Notre cerveau (1500 cm3) ne représente que 2 % du poids de notre corps tout en consommant 20 % de l’énergie totale de ce dernier. Il assume un double rôle : celui de son propre fonctionnement en tant qu’organe et celui de chef d’orchestre qui dirige tous ses musiciens pour cocréer ensemble une remarquable symphonie… Car, même s’il paraît isolé et protégé par la barrière hématoencéphalique (BHE), le cerveau est en communication permanente avec le reste du corps afin d’en assurer l’homéostasie.
Le fonctionnement ultrasophistiqué du cerveau est loin d’avoir livré tous ses secrets. En revanche, le constat est sans appel : notre mode de vie actuel contrecarre et met en péril l’optimisation de ses performances. L’hygiène de vie apparaît comme un facteur clé :
- Bien que notre cerveau soit programmé pour rester à l’affût de toute menace potentielle, la vie urbaine trépidante, bruyante et en recherche constante d’immédiateté, maintient le cerveau en mode « vigilance permanente » générant une sur-sollicitation de différents systèmes, ce qui, à terme, impacte la santé mentale : stress, anxiété, troubles de l’humeur, troubles du sommeil, troubles cognitifs, etc. C’est ainsi que la stimulation continue de l’amygdale cérébrale affecte notre émotivité et augmente l’anxiété [1].

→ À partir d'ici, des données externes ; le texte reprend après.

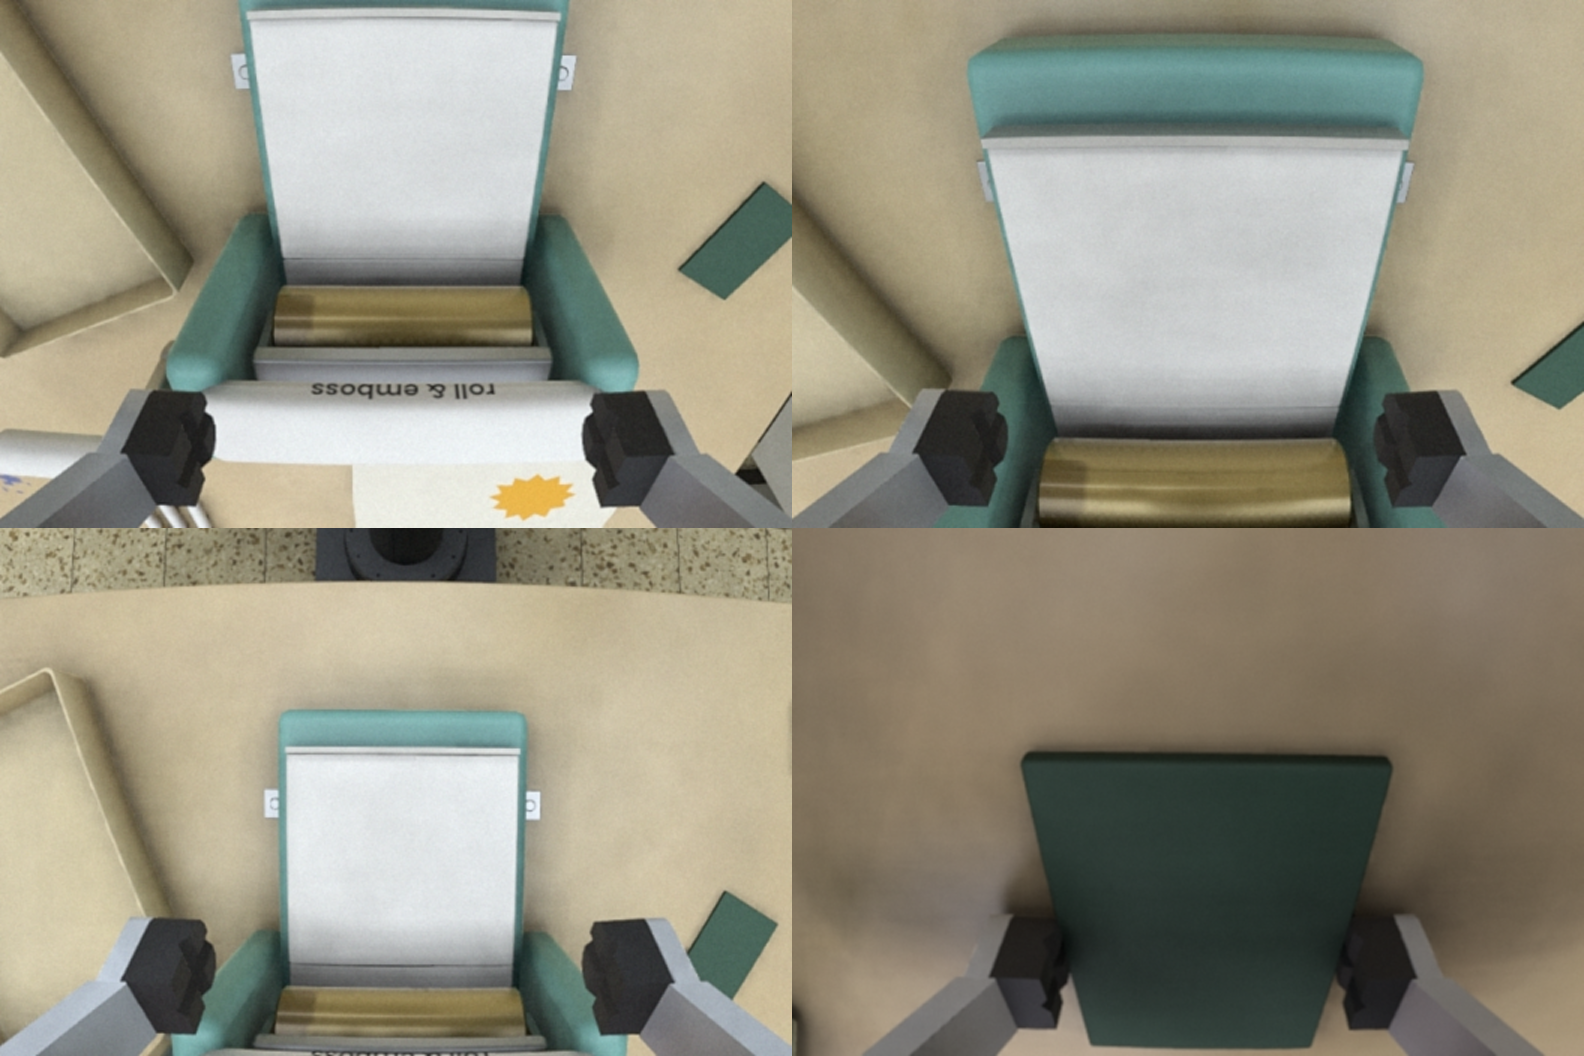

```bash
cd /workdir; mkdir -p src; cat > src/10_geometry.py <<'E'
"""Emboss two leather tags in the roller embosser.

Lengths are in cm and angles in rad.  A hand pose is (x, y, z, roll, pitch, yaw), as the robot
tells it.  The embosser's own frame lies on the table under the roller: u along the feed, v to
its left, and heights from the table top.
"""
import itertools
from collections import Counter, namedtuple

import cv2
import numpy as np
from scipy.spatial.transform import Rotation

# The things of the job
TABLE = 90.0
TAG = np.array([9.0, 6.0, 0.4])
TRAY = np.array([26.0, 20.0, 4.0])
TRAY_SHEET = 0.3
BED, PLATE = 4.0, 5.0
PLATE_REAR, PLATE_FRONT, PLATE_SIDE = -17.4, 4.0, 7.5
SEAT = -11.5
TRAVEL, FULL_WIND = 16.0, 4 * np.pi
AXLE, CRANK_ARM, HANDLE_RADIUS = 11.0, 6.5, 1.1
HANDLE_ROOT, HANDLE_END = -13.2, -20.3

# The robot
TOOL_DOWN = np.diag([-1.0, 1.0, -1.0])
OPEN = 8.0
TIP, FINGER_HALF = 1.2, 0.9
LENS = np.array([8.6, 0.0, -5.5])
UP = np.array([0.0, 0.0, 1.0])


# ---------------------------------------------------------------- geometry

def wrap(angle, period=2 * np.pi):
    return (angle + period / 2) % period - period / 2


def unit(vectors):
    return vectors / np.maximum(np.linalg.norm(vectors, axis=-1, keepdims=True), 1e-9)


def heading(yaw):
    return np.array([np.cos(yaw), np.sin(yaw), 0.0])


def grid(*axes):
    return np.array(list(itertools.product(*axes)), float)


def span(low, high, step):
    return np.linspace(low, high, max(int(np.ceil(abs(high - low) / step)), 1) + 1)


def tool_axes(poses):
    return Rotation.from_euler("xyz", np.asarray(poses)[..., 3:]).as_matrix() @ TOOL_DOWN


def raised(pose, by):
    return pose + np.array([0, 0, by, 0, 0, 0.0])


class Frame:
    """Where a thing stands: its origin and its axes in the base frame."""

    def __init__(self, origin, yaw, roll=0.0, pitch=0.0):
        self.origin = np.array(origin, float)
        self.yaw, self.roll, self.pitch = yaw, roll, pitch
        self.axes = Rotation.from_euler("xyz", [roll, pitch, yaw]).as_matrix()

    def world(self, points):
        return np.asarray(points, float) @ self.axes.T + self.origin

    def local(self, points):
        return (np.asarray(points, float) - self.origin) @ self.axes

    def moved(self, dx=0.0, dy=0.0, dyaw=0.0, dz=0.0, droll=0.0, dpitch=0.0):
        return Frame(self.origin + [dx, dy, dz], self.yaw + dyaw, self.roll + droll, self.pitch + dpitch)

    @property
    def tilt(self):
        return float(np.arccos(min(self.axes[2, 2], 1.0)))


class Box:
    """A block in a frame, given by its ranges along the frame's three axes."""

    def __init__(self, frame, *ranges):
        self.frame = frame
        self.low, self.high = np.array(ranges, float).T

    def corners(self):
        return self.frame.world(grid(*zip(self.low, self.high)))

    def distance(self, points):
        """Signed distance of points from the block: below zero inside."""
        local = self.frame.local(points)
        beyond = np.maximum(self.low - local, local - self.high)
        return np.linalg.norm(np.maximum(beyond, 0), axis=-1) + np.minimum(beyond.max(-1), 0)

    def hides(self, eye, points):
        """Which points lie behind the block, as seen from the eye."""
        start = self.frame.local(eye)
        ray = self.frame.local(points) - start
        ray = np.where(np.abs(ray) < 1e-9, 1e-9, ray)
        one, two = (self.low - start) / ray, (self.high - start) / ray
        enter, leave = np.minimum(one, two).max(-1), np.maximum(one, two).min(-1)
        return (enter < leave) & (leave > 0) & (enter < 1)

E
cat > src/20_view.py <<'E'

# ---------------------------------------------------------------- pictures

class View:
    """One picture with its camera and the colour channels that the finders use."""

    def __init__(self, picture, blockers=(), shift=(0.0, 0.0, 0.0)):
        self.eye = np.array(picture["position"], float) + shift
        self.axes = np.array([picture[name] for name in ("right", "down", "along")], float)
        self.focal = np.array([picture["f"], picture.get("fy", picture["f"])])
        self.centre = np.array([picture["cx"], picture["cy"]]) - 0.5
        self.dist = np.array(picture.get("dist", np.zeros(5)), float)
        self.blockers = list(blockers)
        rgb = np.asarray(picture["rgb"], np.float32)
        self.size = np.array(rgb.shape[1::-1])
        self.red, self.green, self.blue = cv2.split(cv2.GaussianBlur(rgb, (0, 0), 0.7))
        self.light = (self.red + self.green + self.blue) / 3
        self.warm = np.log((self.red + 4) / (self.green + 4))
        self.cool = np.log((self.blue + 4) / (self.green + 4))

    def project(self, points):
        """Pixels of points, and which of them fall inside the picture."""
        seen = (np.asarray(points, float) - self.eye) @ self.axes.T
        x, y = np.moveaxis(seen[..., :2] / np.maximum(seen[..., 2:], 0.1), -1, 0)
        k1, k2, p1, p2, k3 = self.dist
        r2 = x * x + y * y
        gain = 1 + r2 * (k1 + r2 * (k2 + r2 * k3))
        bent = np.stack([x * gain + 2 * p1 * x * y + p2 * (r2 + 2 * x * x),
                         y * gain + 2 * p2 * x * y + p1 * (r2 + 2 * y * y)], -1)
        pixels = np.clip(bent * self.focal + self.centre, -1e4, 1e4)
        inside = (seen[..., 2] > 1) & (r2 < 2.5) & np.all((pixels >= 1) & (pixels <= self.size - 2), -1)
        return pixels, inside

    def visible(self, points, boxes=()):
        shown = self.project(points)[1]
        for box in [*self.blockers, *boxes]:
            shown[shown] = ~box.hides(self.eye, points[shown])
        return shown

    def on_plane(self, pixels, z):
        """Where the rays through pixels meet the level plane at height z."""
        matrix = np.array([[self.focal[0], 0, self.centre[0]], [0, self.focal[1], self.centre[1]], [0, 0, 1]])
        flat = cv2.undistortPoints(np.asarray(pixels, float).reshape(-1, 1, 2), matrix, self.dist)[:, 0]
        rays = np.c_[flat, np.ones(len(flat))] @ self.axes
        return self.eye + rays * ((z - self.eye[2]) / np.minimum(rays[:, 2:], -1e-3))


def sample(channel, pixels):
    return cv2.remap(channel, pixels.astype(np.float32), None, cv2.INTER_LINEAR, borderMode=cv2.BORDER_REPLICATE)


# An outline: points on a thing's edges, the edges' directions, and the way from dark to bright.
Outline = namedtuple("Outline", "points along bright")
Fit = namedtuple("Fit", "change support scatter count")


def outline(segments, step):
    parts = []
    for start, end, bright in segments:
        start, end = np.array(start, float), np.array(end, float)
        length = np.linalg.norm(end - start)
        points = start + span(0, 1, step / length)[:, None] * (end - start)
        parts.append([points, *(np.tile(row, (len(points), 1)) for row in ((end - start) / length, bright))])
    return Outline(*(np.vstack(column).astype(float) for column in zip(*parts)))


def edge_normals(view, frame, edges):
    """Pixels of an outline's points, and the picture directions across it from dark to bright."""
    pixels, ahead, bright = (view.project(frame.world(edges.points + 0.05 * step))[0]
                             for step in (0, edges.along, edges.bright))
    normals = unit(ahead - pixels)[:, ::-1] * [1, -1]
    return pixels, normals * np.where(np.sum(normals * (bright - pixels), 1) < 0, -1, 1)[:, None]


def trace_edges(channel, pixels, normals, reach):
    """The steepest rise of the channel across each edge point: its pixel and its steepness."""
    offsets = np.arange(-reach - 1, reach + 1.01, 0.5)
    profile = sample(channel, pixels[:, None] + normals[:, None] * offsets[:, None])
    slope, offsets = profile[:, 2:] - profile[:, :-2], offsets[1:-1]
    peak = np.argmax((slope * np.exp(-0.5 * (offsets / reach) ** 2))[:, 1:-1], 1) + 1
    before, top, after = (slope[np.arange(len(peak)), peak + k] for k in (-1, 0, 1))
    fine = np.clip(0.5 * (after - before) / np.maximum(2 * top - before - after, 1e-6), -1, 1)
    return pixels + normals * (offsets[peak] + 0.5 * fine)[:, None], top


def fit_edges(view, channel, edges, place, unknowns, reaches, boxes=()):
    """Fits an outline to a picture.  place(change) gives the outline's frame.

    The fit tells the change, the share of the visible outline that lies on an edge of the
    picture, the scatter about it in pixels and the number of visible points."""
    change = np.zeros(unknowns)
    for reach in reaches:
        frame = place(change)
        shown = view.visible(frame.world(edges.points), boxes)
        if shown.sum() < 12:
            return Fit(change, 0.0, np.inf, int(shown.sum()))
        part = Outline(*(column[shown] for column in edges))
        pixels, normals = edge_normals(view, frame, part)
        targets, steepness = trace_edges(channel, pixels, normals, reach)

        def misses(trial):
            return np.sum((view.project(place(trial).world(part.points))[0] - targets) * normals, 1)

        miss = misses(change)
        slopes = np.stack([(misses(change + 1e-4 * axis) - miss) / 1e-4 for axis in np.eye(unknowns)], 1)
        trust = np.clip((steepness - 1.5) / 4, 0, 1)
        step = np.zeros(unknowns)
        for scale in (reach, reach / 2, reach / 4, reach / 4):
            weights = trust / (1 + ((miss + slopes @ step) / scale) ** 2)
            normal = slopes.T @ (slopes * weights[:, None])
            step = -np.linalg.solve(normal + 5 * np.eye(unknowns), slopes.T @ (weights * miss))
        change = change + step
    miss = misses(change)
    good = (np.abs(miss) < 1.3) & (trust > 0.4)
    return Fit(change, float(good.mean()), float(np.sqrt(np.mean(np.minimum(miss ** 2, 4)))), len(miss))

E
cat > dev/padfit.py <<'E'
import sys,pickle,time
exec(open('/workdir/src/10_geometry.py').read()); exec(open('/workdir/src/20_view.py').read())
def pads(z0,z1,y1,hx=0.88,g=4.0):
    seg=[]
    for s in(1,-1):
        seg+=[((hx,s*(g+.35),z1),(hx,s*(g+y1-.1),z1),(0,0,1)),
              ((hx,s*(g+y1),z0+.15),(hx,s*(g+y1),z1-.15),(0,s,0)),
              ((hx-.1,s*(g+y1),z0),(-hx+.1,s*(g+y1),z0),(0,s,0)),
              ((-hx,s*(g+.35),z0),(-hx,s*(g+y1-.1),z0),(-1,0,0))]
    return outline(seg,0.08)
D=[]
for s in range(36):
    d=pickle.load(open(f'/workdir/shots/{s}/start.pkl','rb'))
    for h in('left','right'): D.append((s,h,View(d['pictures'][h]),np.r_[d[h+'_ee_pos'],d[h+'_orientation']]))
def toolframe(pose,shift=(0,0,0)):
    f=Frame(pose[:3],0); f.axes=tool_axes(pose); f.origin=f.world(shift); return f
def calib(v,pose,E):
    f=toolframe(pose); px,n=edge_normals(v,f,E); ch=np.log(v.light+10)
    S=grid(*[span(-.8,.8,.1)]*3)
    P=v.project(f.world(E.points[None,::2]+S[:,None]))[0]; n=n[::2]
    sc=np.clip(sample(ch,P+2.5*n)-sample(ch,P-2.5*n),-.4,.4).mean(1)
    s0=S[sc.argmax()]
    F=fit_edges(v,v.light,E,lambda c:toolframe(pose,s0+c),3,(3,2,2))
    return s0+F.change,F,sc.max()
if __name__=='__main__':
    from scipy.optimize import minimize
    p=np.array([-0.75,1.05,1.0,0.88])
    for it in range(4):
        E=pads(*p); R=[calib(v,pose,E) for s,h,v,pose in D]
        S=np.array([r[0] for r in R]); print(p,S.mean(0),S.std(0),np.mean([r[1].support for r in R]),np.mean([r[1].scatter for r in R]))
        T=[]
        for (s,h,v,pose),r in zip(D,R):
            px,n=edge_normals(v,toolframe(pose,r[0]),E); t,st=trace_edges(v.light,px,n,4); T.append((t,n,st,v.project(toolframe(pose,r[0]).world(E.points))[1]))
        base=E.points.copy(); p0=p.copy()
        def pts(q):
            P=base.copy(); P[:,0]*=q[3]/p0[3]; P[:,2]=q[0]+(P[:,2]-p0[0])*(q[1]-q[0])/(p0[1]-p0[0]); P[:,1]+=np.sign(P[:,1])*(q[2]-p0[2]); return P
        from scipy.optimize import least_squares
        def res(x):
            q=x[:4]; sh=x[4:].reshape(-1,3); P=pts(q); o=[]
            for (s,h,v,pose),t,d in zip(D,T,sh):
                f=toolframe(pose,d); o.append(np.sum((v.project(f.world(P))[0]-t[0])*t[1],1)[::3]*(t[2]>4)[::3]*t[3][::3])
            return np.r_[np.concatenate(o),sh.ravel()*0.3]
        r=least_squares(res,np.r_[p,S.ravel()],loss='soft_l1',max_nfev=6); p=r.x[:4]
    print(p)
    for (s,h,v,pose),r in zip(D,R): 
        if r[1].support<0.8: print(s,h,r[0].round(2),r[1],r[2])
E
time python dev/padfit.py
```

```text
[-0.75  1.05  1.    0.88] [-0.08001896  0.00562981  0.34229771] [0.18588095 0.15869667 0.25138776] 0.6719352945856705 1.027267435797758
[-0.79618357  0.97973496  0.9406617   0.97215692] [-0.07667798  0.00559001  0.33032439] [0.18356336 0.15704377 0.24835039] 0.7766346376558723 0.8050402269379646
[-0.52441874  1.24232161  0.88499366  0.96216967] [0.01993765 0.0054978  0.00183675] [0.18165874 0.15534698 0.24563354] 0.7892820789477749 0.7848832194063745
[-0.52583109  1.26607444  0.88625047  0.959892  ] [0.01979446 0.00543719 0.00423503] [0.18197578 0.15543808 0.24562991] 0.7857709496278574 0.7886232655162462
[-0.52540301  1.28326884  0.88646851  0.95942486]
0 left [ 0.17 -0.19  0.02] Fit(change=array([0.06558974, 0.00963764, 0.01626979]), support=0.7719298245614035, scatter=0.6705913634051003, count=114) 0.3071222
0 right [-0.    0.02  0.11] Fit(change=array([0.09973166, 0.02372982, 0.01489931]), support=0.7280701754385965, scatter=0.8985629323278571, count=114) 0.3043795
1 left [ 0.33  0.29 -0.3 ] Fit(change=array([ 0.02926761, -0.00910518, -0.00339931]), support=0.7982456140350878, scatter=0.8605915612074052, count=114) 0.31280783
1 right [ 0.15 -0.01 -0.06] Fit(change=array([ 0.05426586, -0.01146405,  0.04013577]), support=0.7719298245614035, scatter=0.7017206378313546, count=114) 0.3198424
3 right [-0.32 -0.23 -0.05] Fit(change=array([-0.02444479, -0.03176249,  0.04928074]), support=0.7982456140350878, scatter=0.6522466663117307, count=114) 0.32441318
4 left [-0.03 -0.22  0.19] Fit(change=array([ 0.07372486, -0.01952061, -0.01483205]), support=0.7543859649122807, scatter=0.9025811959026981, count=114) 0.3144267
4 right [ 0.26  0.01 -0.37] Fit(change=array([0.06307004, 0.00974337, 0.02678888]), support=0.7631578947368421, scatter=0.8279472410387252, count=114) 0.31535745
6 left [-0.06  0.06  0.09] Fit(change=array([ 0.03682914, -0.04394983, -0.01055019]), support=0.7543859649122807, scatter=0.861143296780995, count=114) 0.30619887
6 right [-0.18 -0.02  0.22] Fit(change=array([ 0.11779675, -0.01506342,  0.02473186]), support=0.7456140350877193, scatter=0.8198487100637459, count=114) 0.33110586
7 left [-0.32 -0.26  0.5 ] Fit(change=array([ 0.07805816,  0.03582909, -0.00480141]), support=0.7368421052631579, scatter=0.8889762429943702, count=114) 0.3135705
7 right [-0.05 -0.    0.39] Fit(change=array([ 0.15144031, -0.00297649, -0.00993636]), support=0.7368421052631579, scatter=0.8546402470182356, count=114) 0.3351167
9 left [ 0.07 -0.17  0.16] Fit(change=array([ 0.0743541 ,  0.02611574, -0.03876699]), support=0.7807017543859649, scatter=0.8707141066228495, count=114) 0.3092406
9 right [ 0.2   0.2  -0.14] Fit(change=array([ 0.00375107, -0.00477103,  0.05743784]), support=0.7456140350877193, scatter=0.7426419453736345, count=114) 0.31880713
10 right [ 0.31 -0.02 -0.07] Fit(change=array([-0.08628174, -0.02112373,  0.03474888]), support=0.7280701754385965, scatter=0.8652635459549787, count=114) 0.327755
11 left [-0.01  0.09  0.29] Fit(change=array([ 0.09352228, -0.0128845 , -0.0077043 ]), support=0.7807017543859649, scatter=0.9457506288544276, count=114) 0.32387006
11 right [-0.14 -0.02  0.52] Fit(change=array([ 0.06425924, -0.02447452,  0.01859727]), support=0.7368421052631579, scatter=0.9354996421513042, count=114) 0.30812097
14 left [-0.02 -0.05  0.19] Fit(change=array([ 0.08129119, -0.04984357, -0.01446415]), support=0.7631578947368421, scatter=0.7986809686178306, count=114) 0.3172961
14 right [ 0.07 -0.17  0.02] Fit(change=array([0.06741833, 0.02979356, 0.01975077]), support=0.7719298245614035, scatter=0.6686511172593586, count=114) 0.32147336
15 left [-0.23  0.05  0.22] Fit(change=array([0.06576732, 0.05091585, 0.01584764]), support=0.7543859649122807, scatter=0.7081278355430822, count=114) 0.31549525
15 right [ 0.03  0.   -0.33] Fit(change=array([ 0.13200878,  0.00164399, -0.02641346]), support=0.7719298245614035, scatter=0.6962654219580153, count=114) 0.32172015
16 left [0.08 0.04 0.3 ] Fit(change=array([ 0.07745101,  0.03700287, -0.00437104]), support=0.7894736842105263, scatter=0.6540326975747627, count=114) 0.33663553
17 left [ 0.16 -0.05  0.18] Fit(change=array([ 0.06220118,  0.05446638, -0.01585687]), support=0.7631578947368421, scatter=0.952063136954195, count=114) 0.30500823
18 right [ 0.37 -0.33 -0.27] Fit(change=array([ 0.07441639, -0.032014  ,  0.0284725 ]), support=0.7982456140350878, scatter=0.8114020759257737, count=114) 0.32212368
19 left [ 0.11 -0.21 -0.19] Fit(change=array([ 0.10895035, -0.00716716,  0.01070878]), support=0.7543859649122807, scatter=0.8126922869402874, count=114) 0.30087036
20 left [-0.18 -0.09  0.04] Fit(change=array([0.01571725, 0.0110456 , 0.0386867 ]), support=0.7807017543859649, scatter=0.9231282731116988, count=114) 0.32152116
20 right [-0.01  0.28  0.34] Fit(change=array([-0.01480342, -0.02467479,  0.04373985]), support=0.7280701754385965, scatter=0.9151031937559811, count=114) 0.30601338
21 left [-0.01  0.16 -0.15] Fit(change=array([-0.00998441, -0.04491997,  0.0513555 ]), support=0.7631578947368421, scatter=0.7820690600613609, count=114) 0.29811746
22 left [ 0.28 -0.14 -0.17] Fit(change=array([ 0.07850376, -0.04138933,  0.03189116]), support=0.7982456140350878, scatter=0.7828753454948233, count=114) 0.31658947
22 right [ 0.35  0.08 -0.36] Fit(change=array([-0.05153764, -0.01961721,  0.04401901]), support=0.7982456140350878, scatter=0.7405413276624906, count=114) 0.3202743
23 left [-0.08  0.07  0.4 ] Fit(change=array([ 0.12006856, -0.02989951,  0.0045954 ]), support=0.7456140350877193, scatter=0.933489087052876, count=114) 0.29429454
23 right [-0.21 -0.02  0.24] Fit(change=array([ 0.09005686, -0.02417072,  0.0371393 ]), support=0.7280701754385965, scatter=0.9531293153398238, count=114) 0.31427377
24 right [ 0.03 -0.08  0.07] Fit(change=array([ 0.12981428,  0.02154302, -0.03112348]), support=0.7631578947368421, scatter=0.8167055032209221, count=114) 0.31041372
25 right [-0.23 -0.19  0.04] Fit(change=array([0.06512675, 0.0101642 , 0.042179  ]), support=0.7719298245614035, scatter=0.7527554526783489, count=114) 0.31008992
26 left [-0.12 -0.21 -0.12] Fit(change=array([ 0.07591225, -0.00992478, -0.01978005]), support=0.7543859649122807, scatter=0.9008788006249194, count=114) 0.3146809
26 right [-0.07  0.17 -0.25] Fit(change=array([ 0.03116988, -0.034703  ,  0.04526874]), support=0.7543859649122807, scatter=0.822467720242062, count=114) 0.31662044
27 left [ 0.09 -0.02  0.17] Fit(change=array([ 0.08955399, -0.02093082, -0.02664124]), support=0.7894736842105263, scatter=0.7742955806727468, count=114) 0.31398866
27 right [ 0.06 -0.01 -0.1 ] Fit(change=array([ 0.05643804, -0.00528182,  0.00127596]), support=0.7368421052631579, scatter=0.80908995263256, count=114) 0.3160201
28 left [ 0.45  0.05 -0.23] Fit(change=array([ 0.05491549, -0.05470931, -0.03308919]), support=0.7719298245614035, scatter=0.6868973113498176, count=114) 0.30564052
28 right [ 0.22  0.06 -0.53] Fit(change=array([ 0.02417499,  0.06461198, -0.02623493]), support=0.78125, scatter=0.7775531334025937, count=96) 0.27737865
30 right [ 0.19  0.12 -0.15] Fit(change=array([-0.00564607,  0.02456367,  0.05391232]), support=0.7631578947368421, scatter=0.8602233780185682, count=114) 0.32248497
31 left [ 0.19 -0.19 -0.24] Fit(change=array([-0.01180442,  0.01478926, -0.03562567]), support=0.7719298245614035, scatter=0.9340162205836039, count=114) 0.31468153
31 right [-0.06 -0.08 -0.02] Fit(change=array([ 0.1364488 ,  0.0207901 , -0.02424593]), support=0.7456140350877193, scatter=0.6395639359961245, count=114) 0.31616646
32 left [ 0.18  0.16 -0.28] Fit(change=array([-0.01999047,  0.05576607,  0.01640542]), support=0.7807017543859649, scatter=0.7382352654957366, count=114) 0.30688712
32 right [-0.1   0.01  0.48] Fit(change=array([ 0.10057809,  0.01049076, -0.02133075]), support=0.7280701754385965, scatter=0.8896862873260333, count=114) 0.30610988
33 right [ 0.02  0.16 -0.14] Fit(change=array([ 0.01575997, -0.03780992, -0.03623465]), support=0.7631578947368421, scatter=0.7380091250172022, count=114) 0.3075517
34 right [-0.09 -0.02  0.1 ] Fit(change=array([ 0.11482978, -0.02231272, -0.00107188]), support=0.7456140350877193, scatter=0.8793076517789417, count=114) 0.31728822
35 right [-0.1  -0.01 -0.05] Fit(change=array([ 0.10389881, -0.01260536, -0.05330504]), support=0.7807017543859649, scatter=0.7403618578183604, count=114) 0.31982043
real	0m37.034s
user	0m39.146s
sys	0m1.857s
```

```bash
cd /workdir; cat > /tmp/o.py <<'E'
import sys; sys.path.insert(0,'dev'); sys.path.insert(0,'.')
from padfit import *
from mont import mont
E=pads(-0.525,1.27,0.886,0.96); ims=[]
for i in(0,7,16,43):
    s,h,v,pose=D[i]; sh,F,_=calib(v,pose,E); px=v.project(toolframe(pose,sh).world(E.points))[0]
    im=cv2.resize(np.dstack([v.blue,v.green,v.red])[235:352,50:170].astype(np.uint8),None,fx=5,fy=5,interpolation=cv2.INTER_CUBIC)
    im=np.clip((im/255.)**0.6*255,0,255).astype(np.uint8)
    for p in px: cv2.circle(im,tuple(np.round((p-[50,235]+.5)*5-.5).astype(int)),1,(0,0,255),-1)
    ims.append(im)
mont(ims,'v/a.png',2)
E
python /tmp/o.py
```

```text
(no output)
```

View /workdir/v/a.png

- Inversement, notre cerveau est souvent en manque de silence, d’états de repos, de lumière naturelle et de lien à la nature. De même, il va de soi que nos émotions, le fait d’être heureux de vivre, les relations sociales, le contact avec la beauté sont également des points essentiels. Or tous ces éléments participent à la régénération du cerveau. Par exemple, la végétalisation des villes impacte positivement les fonctions cérébrales, notamment sur la mémorisation et la concentration [2].
- Enfin, un autre agent malheureusement souvent sous-estimé dans la population, est également fondamental pour la santé du cerveau : l’alimentation [3]. Huit personnes sur dix ont un cerveau dénutri. Le régime alimentaire ultra-industriel essentiellement composé d’aliments bas de gamme, ultratransformés et accompagnés d’additifs toxiques est clairement connu pour induire les maladies de civilisation (cancer, diabète, maladies cardiovasculaires, obésité, etc.), mais il affecte aussi le fonctionnement cérébral et contribue assurément à l’émergence ou à l’exacerbation de nombreux troubles : anxiété, stress, dépression, certains troubles de l’attention, etc.